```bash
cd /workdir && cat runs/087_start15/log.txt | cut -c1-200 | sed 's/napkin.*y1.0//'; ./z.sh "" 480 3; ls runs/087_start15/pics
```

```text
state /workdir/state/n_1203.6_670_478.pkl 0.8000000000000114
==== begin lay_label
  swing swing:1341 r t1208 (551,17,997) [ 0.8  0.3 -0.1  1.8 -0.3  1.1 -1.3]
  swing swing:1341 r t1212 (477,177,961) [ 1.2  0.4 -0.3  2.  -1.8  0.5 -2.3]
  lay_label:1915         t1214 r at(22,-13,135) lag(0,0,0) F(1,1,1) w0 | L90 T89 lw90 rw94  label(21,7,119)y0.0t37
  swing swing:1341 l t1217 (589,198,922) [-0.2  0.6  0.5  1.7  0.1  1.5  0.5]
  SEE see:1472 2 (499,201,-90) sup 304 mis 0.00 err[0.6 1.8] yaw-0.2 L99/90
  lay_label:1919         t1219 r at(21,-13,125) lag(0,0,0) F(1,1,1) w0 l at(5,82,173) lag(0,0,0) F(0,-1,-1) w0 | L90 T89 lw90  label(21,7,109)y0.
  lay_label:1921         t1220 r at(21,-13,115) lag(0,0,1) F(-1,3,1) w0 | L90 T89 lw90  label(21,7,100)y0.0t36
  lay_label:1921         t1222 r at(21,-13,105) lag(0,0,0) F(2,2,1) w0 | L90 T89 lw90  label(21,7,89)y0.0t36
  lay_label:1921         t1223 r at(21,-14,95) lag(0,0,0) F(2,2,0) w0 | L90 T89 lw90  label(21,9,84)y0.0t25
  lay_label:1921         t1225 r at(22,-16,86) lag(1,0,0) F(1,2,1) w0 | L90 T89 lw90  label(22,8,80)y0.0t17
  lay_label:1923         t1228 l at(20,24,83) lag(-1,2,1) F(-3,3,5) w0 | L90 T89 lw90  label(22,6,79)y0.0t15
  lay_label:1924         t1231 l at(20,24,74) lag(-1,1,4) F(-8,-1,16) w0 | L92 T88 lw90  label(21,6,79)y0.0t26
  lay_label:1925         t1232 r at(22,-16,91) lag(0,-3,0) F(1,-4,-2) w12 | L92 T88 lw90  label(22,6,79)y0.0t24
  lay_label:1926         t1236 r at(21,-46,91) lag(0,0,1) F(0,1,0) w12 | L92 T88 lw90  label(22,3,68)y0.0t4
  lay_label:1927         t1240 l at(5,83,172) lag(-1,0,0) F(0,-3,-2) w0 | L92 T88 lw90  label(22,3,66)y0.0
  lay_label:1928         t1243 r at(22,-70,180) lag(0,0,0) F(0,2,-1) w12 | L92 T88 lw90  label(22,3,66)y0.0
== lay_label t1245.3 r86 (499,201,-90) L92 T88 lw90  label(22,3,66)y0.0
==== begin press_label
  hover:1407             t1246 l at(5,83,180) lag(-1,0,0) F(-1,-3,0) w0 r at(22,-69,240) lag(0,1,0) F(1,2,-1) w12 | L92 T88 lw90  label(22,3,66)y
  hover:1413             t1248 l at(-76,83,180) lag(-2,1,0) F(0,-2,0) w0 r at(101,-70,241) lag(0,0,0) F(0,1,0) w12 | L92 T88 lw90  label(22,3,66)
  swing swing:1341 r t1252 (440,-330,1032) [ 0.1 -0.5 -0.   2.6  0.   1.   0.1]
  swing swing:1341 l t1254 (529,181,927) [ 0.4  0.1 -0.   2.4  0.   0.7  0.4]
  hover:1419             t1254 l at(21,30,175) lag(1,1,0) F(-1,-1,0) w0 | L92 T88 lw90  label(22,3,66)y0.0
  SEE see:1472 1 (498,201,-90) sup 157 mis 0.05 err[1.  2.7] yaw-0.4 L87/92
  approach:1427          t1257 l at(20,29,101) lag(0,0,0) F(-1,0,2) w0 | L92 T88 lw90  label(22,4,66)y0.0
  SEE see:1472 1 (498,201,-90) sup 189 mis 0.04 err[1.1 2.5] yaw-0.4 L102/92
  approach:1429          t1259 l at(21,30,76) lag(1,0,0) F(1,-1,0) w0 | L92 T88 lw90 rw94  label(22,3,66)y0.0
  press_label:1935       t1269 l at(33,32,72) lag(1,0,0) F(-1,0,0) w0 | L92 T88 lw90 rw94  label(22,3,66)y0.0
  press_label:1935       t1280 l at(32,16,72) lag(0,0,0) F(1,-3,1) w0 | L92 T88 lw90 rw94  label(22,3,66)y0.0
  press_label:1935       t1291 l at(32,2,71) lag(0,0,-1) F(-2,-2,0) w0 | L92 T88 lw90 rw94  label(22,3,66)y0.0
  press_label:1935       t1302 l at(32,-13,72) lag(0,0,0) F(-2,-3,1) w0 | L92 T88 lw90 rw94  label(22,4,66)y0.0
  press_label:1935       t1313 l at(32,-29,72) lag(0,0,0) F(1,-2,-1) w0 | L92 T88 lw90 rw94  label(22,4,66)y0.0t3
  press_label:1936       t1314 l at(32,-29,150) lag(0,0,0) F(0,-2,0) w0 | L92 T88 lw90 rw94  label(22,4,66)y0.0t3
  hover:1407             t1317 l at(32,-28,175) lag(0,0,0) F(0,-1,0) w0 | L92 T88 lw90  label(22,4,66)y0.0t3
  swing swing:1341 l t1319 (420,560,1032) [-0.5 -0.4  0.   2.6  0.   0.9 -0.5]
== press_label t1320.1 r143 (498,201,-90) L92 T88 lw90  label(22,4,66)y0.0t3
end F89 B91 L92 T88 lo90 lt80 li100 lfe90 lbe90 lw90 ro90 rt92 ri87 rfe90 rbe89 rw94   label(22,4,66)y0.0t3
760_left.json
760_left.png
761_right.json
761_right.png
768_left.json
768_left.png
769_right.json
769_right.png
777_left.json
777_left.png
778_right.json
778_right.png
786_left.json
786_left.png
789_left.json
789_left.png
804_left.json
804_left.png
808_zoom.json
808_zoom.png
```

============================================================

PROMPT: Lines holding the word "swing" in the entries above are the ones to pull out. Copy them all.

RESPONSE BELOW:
  swing swing:1341 r t1208 (551,17,997) [ 0.8  0.3 -0.1  1.8 -0.3  1.1 -1.3]
  swing swing:1341 r t1212 (477,177,961) [ 1.2  0.4 -0.3  2.  -1.8  0.5 -2.3]
  swing swing:1341 l t1217 (589,198,922) [-0.2  0.6  0.5  1.7  0.1  1.5  0.5]
  swing swing:1341 r t1252 (440,-330,1032) [ 0.1 -0.5 -0.   2.6  0.   1.   0.1]
  swing swing:1341 l t1254 (529,181,927) [ 0.4  0.1 -0.   2.4  0.   0.7  0.4]
  swing swing:1341 l t1319 (420,560,1032) [-0.5 -0.4  0.   2.6  0.   0.9 -0.5]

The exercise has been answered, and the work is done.